Ice cliffs, Coats Land

[The ice cliffs of Coats’ Land, Antarctica, eastern edge of the Weddell Sea. Named by William S. Bruce, Scottish National Antarctic Expedition, 1902.]

“We were now in the vicinity of the land discovered by Dr. W. S. Bruce, leader of the Scotia Expedition, in 1904, and named by him Coats’ Land. Dr. Bruce encountered an ice-barrier in lat. 72° 18´ S., long. 10° W., stretching from north-east to south-west. He followed the barrier-edge to the south-west for 150 miles and reached lat. 74° 1´ S., long. 22° W. He saw no naked rock, but his description of rising slopes of snow and ice, with shoaling water off the barrier-wall, indicated clearly the presence of land. It was up those slopes, at a point as far south as possible, that I planned to begin the march across the Antarctic continent. All hands were watching now for the coast described by Dr.

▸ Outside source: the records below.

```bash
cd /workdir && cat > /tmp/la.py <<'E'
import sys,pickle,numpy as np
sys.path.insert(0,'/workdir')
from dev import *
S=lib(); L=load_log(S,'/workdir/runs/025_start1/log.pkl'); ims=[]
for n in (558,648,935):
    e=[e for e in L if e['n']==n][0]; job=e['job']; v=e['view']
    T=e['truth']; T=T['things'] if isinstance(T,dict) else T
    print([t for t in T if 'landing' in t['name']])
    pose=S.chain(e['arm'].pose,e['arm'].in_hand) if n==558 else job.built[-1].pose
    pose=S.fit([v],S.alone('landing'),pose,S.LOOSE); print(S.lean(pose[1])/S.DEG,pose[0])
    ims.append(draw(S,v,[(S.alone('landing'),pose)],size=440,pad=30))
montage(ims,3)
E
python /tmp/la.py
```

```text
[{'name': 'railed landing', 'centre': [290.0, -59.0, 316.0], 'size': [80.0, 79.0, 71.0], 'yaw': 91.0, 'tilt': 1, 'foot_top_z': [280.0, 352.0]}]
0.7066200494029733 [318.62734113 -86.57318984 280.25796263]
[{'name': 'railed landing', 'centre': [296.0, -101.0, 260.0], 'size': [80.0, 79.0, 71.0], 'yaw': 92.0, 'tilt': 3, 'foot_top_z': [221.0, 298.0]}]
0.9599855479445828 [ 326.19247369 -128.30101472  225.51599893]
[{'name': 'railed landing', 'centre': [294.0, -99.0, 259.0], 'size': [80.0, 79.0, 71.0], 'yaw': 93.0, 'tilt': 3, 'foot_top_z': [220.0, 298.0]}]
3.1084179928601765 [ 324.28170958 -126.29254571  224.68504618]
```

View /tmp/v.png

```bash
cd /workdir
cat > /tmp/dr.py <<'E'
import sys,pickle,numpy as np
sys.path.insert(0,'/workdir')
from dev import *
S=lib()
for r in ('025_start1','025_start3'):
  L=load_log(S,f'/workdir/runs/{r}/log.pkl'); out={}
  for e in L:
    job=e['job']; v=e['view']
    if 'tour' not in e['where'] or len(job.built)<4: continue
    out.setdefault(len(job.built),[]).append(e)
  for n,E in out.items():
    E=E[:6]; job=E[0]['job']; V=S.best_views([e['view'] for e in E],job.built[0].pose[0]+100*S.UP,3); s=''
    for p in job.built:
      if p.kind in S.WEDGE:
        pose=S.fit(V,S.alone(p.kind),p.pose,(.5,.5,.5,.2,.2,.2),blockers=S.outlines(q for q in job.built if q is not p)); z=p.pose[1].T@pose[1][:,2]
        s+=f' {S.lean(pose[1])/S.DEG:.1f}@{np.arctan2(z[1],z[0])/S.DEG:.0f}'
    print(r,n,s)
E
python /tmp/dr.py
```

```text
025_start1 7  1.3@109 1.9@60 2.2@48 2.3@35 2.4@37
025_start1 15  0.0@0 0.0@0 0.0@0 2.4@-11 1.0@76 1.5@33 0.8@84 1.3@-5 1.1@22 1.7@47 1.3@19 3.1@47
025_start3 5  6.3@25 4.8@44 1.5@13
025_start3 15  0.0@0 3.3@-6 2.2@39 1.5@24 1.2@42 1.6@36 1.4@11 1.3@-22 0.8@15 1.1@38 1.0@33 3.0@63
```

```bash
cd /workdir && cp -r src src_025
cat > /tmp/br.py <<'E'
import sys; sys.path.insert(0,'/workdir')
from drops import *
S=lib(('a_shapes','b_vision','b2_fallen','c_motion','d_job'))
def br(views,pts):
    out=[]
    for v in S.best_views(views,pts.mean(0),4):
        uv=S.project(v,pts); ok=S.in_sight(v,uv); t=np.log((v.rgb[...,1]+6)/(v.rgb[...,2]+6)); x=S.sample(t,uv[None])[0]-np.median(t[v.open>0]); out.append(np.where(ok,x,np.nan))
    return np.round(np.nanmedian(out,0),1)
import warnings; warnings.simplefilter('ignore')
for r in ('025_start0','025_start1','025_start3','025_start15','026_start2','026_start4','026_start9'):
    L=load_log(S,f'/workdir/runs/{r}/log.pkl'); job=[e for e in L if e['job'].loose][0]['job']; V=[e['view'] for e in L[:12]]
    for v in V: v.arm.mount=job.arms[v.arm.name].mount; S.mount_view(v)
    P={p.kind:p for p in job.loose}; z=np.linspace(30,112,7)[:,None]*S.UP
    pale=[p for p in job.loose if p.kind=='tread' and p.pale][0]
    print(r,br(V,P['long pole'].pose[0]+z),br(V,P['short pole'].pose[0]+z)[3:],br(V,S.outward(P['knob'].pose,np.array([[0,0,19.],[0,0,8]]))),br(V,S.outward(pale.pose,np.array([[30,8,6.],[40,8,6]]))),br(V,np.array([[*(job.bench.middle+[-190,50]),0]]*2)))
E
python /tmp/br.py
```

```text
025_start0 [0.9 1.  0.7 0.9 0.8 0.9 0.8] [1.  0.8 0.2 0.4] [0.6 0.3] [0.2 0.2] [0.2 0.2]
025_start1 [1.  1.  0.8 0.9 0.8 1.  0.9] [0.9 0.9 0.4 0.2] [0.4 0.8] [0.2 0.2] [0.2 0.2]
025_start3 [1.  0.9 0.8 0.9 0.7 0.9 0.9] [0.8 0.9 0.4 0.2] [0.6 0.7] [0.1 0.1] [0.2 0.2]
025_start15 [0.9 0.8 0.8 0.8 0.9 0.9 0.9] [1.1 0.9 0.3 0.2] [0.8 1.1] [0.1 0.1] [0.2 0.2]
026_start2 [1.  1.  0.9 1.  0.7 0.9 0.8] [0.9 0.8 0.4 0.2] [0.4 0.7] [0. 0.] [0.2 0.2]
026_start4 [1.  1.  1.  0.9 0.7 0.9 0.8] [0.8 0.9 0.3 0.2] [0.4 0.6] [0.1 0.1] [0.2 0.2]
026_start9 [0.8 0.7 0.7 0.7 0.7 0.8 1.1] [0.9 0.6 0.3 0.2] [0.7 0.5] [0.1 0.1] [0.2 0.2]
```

Bruce, and at 5 p.m. the look-out reported an appearance of land to the south-south-east. We could see a gentle snow-slope rising to a height of about one thousand feet. It seemed to be an island or a peninsula with a sound on its south side, and the position of its most northerly point was about 72° 34´ S., 16° 40´ W. The Endurance was passing through heavy loose pack, and shortly before midnight she broke into a lead of open sea along a barrier-edge. A sounding within one cable’s length of the barrier-edge gave no bottom with 210 fathoms of line. The barrier was 70 ft. high, with cliffs of about 40 ft. The Scotia must have passed this point when pushing to Bruce’s farthest south on March 6, 1904, and I knew from the narrative of that voyage, as well as from our own observation, that the coast trended away to the south-west. The lead of open water continued along the barrier-edge, and we pushed forward without delay.”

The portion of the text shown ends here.